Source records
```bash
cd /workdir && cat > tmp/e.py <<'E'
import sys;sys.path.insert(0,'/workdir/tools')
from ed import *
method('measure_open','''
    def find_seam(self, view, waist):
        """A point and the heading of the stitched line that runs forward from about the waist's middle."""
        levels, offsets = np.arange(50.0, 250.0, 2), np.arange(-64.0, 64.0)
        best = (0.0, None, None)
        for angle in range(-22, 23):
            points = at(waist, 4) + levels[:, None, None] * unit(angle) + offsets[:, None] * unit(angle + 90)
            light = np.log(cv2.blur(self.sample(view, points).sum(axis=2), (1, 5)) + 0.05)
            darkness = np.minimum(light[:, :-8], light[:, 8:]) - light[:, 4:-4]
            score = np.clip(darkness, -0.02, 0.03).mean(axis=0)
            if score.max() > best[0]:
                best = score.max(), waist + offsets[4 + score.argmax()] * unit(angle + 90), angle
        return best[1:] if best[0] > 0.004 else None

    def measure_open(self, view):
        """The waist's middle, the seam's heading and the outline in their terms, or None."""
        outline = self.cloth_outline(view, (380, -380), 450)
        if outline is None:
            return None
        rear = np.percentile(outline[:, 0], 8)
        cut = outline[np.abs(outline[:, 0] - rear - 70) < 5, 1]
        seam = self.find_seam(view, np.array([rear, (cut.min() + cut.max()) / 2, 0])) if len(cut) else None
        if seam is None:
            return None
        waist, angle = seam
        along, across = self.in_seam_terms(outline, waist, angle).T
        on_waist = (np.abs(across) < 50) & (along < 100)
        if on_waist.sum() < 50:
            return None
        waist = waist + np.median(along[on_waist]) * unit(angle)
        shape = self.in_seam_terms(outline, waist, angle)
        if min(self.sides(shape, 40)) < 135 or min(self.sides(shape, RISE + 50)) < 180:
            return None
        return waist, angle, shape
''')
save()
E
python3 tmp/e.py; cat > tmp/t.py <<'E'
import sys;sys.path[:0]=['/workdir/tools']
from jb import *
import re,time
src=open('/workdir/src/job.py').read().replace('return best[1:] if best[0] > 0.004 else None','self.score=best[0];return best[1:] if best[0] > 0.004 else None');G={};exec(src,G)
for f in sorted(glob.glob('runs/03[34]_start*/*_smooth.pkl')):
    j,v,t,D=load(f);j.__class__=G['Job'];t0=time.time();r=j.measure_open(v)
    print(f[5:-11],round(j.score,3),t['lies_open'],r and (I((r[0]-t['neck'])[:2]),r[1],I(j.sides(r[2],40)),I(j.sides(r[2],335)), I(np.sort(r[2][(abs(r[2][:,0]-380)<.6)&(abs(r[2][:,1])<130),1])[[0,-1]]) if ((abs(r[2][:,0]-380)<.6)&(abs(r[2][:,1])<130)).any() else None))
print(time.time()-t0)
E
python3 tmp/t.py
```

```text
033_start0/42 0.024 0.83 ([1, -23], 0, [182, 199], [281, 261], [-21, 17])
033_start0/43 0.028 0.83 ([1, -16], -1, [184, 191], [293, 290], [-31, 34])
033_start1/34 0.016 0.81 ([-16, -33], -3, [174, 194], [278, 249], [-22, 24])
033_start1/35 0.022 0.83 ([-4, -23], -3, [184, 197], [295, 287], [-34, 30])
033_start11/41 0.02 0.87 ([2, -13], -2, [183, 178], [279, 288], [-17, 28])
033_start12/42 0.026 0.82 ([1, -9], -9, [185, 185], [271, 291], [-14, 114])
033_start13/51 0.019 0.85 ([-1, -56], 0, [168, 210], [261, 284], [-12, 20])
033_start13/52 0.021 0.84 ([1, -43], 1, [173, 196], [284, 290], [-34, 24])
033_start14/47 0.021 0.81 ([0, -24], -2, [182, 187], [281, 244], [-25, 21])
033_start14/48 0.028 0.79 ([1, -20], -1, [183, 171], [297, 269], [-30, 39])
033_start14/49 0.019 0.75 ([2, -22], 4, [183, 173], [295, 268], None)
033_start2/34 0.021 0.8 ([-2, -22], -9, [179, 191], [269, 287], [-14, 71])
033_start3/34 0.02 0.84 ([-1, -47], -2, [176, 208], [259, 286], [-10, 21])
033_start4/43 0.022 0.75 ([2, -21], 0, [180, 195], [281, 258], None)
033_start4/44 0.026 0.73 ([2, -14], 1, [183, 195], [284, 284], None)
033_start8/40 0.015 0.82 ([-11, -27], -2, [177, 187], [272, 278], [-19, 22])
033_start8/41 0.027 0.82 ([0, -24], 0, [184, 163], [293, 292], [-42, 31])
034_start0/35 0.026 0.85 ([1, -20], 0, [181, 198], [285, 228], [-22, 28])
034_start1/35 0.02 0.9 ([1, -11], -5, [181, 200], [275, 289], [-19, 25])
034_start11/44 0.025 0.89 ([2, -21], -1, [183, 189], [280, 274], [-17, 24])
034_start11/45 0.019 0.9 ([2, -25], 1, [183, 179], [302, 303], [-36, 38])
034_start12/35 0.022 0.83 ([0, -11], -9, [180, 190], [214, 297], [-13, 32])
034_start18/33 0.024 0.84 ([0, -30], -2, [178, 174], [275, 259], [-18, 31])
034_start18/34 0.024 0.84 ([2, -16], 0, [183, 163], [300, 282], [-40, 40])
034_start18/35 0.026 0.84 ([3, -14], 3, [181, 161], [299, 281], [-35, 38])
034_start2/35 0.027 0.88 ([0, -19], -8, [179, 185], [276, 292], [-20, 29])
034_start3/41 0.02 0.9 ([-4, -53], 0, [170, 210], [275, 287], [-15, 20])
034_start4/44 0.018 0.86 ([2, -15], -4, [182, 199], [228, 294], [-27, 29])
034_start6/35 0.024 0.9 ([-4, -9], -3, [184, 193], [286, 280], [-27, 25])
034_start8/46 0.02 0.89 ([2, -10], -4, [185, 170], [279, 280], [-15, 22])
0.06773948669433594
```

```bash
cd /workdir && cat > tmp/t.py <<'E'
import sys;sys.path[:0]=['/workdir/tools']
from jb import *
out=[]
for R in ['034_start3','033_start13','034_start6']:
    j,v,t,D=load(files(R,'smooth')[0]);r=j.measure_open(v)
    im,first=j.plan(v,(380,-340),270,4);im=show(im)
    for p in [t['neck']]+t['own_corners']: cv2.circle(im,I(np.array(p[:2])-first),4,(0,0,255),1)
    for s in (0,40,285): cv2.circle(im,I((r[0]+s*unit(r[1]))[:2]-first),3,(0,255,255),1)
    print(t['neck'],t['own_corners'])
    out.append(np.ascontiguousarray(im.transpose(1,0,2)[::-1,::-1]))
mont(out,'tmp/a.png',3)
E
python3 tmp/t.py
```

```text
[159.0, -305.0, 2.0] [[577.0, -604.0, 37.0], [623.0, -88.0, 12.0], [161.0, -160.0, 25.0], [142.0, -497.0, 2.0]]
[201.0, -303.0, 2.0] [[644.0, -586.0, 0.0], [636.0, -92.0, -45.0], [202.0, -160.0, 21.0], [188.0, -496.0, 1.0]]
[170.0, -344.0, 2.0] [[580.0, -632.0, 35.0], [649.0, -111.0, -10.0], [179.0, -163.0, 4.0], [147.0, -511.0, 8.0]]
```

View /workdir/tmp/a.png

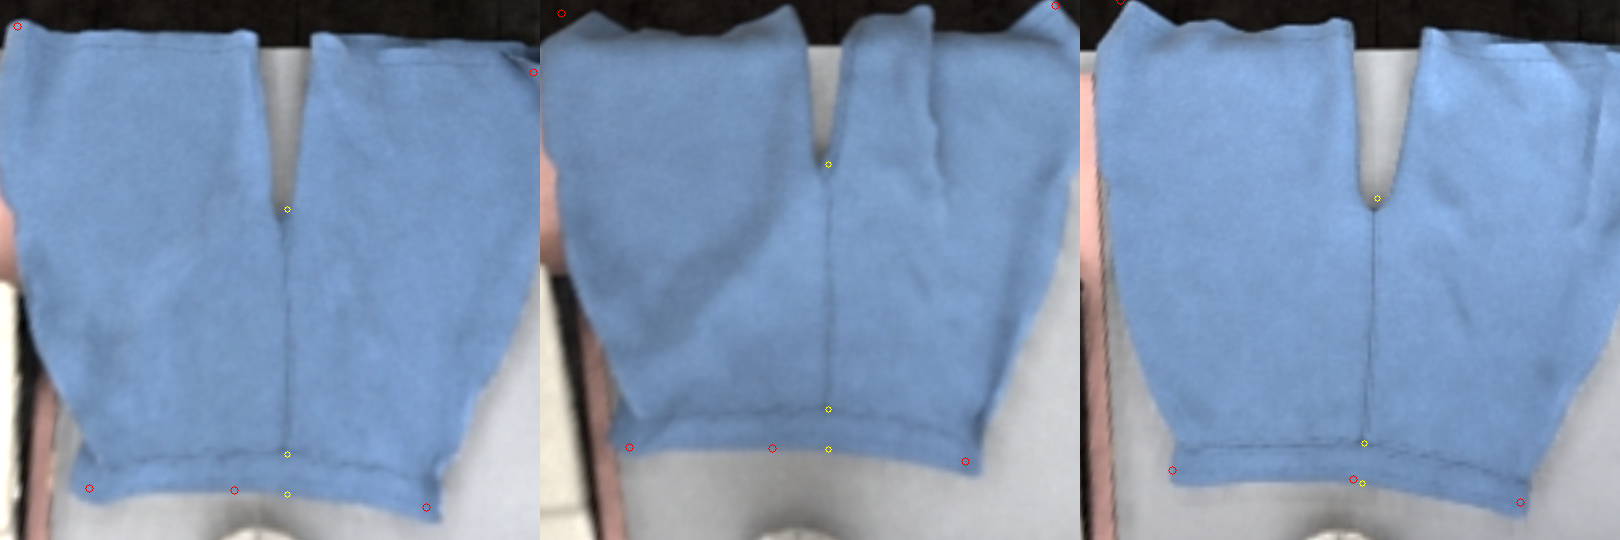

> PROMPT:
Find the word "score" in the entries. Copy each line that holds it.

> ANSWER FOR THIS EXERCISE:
            score = np.clip(darkness, -0.02, 0.03).mean(axis=0)
            if score.max() > best[0]:
                best = score.max(), waist + offsets[4 + score.argmax()] * unit(angle + 90), angle
src=open('/workdir/src/job.py').read().replace('return best[1:] if best[0] > 0.004 else None','self.score=best[0];return best[1:] if best[0] > 0.004 else None');G={};exec(src,G)
    print(f[5:-11],round(j.score,3),t['lies_open'],r and (I((r[0]-t['neck'])[:2]),r[1],I(j.sides(r[2],40)),I(j.sides(r[2],335)), I(np.sort(r[2][(abs(r[2][:,0]-380)<.6)&(abs(r[2][:,1])<130),1])[[0,-1]]) if ((abs(r[2][:,0]-380)<.6)&(abs(r[2][:,1])<130)).any() else None))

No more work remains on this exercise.